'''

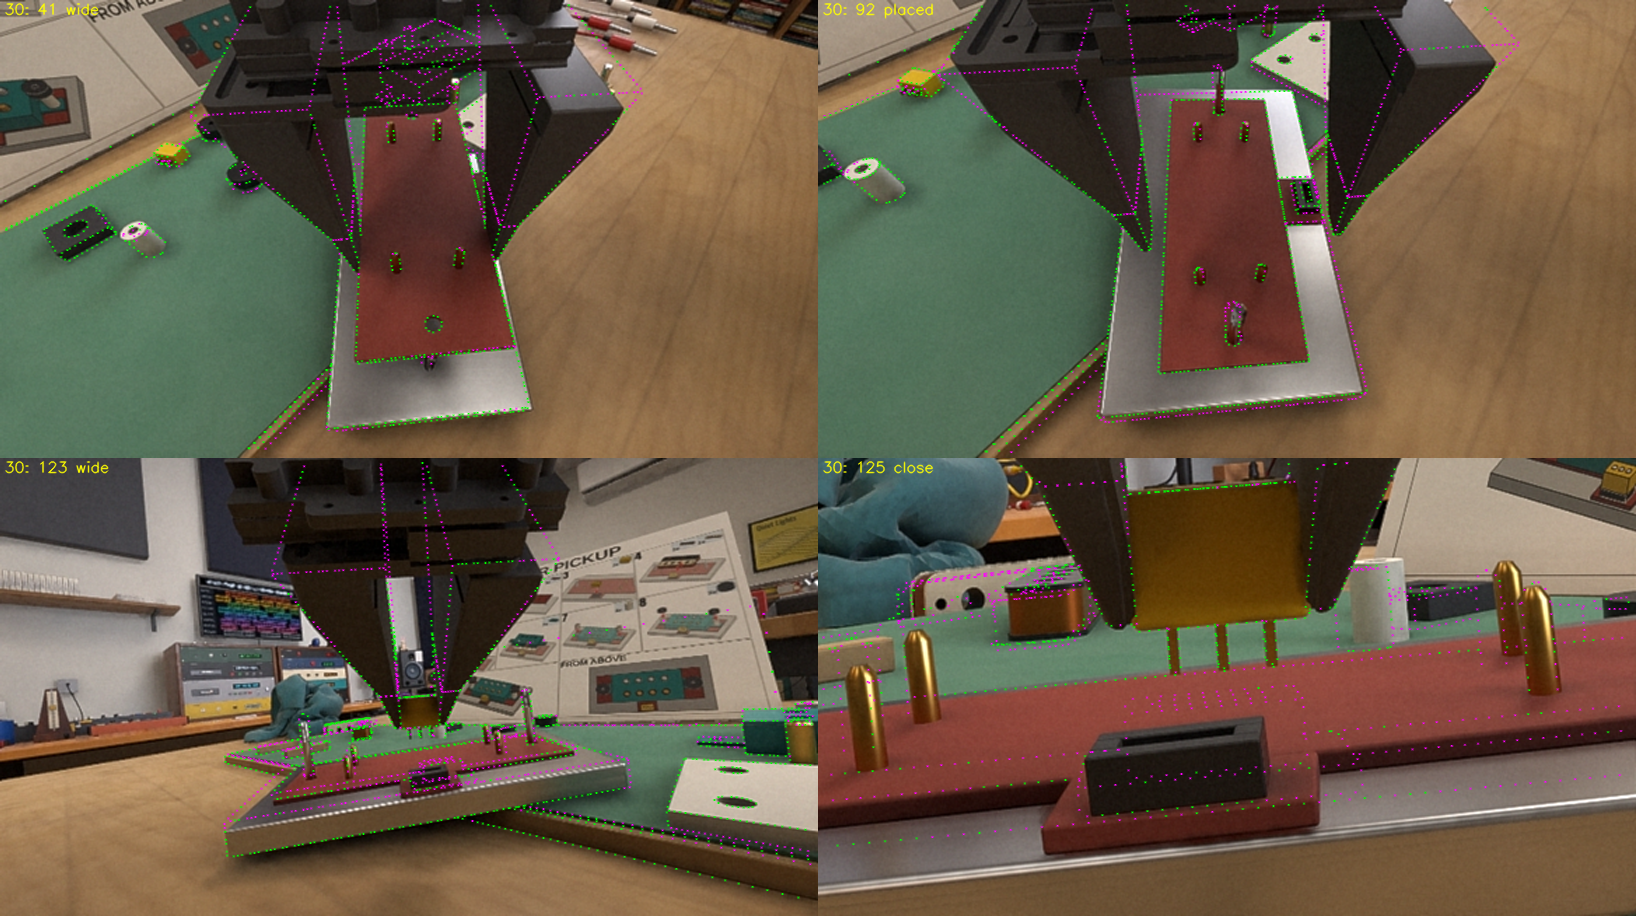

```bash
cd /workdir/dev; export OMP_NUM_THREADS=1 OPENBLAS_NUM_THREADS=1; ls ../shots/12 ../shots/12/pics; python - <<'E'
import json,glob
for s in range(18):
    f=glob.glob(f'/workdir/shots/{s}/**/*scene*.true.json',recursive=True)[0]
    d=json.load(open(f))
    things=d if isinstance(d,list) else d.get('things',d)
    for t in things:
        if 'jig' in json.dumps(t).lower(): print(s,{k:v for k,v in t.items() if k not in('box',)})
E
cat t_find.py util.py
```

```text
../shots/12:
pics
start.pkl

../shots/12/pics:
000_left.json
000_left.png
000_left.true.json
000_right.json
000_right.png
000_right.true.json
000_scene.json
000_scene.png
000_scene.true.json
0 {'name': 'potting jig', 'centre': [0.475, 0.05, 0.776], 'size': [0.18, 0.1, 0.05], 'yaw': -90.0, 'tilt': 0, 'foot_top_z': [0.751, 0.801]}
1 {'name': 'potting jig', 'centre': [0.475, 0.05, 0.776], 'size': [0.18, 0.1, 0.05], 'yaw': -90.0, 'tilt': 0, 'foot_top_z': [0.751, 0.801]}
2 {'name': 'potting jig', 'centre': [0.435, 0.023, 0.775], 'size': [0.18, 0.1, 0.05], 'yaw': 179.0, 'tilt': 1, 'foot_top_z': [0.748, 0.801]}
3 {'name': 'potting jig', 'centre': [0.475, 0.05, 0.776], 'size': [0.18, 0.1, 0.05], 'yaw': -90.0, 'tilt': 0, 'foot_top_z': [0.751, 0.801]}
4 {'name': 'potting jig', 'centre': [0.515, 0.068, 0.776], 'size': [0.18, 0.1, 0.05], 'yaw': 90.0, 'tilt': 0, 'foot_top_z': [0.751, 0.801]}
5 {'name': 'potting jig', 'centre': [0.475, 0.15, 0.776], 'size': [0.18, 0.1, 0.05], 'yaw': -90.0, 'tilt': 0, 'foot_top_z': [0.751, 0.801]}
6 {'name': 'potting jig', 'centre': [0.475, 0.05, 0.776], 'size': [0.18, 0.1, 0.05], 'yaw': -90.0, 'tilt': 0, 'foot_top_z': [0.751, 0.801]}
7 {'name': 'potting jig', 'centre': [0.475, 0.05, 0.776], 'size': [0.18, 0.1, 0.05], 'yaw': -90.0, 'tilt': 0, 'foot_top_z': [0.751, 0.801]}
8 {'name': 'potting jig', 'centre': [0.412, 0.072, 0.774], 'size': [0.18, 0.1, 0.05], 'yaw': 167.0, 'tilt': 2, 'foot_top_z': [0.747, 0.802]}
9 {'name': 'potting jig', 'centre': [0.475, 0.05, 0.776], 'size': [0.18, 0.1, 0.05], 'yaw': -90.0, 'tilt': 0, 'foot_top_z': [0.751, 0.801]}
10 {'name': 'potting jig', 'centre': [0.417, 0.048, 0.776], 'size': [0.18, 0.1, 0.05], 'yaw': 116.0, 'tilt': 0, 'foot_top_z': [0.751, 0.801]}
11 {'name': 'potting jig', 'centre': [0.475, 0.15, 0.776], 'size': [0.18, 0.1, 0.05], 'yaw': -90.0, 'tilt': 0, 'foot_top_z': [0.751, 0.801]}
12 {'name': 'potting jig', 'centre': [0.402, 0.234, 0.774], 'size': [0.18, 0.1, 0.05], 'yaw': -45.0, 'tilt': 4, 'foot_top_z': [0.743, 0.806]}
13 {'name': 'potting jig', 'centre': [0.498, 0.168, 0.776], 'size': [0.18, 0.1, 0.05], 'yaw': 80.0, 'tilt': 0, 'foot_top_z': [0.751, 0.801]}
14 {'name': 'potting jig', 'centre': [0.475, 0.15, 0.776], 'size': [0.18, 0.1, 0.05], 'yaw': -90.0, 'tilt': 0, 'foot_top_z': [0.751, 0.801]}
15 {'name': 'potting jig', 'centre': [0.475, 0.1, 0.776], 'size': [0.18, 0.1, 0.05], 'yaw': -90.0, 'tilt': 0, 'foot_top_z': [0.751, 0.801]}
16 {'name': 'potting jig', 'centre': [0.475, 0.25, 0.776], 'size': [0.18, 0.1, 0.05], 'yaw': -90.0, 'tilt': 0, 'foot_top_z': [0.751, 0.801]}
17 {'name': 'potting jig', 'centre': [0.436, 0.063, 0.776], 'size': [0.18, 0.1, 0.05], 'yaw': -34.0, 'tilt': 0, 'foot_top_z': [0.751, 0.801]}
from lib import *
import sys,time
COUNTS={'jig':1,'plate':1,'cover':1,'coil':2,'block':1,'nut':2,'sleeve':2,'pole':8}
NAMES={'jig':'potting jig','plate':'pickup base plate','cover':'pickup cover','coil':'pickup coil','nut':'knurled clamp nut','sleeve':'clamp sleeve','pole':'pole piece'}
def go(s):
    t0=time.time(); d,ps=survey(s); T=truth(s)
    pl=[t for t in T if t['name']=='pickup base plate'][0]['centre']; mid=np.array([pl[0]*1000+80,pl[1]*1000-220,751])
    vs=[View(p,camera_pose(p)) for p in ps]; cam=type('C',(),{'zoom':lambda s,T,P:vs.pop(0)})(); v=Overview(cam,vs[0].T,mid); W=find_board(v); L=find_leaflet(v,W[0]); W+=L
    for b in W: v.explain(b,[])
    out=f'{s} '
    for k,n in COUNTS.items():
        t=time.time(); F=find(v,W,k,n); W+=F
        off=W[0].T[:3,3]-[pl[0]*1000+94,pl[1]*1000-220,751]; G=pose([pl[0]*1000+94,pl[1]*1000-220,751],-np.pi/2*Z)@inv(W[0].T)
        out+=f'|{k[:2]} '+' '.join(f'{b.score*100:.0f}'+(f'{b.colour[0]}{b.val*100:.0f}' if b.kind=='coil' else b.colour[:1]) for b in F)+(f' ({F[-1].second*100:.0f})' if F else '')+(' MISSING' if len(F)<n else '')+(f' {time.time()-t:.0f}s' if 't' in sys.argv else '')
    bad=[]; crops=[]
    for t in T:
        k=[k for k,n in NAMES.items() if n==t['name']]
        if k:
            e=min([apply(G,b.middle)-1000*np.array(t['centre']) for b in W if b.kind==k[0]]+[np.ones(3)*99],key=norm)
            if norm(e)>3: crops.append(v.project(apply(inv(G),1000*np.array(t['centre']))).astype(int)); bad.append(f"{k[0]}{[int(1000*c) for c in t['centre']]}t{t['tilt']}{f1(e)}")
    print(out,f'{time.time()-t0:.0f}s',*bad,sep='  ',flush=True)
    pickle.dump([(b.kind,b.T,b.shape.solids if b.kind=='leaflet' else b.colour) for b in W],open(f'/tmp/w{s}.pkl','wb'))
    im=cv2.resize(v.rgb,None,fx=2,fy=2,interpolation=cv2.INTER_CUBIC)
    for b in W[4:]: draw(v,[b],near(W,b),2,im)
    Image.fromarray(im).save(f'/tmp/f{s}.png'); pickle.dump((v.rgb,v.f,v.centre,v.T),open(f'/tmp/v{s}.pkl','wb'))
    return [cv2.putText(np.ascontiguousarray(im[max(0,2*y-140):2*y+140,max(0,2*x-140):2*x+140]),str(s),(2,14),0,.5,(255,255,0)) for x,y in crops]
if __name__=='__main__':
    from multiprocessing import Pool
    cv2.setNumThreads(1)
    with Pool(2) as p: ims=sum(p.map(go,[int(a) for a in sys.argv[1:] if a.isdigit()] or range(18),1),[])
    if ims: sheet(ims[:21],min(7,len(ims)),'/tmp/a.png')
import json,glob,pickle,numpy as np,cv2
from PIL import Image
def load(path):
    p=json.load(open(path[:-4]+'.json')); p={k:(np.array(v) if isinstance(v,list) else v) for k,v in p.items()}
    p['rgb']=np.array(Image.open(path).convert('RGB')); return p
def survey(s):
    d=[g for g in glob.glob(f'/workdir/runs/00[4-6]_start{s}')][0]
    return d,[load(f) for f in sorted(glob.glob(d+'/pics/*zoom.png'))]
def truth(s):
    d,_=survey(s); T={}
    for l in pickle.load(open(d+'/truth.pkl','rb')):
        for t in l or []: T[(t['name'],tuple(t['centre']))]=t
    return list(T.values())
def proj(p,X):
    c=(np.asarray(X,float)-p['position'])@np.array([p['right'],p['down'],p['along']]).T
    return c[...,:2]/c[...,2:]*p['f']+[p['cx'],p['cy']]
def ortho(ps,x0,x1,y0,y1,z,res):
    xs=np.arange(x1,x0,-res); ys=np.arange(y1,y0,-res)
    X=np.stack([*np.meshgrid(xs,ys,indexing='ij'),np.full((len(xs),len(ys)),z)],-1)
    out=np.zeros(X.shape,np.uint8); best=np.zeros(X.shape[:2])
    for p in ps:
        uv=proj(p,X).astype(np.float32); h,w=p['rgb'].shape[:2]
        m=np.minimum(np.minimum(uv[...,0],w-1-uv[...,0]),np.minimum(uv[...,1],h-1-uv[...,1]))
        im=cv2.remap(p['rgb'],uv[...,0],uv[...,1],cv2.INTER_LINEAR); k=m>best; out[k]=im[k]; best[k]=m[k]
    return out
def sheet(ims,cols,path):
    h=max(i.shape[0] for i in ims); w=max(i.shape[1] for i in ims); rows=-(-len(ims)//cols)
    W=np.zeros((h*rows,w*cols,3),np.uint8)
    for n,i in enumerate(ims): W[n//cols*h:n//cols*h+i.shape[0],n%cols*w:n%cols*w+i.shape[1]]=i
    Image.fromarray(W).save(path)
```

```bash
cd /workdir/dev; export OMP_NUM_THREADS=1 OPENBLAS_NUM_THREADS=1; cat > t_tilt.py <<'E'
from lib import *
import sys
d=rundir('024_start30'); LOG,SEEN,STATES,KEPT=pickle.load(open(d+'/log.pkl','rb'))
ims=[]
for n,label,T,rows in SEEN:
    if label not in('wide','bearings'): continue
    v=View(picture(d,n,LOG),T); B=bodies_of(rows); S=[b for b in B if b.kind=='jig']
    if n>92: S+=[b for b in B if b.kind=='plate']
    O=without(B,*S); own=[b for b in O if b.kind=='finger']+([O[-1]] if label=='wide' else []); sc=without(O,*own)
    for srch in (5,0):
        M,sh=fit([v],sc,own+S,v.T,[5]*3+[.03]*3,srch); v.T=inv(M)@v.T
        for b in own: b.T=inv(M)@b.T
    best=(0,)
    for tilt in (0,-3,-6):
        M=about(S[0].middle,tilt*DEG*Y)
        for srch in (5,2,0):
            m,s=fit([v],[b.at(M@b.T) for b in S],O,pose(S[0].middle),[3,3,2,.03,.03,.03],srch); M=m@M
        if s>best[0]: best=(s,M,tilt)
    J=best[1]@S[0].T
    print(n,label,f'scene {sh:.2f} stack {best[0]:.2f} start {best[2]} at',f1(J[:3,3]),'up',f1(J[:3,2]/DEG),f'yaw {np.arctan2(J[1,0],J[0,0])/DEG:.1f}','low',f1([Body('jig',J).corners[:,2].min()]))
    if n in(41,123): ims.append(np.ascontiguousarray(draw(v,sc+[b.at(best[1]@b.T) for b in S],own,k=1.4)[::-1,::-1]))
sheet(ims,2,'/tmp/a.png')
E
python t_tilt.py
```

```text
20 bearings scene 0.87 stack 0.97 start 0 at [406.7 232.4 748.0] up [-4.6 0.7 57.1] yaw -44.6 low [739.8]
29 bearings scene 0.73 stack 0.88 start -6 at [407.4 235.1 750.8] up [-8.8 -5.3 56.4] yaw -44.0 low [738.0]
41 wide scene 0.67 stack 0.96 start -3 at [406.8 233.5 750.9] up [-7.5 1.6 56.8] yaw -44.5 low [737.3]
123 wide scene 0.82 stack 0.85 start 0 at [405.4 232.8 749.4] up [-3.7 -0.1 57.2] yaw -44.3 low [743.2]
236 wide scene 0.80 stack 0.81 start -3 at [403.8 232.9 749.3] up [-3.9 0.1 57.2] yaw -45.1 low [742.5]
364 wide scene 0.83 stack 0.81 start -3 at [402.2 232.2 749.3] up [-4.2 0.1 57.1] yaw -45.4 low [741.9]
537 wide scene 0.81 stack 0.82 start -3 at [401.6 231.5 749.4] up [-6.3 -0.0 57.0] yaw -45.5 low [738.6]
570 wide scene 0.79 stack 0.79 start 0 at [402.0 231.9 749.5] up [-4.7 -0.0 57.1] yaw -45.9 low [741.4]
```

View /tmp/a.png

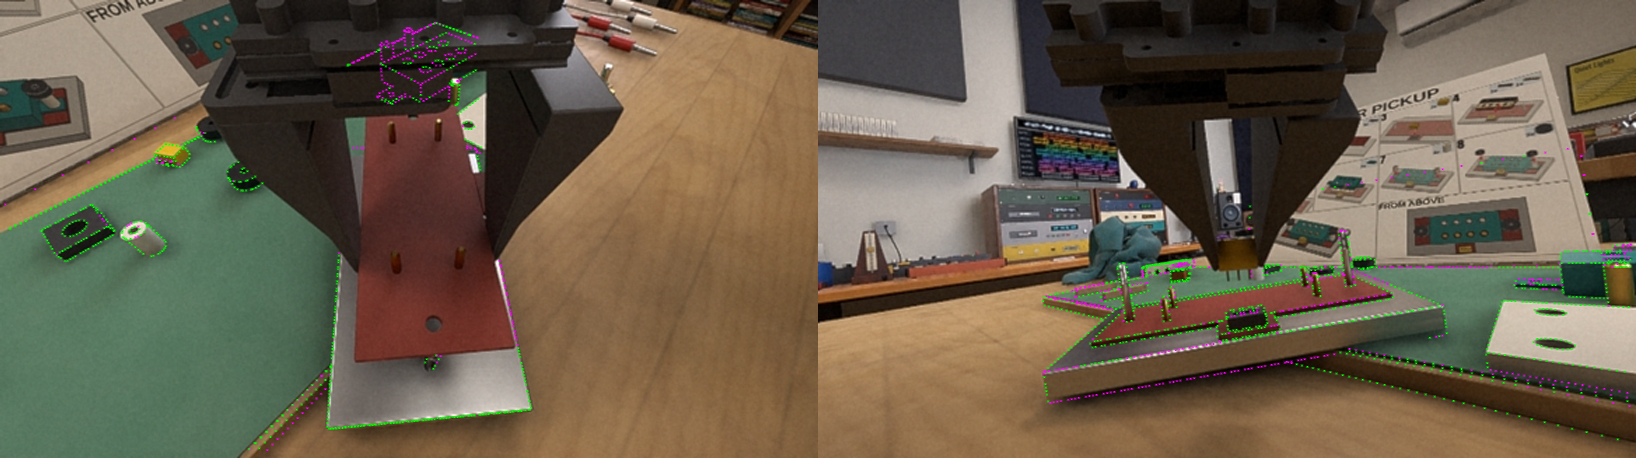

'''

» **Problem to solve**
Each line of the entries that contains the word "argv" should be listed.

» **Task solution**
        out+=f'|{k[:2]} '+' '.join(f'{b.score*100:.0f}'+(f'{b.colour[0]}{b.val*100:.0f}' if b.kind=='coil' else b.colour[:1]) for b in F)+(f' ({F[-1].second*100:.0f})' if F else '')+(' MISSING' if len(F)<n else '')+(f' {time.time()-t:.0f}s' if 't' in sys.argv else '')
    with Pool(2) as p: ims=sum(p.map(go,[int(a) for a in sys.argv[1:] if a.isdigit()] or range(18),1),[])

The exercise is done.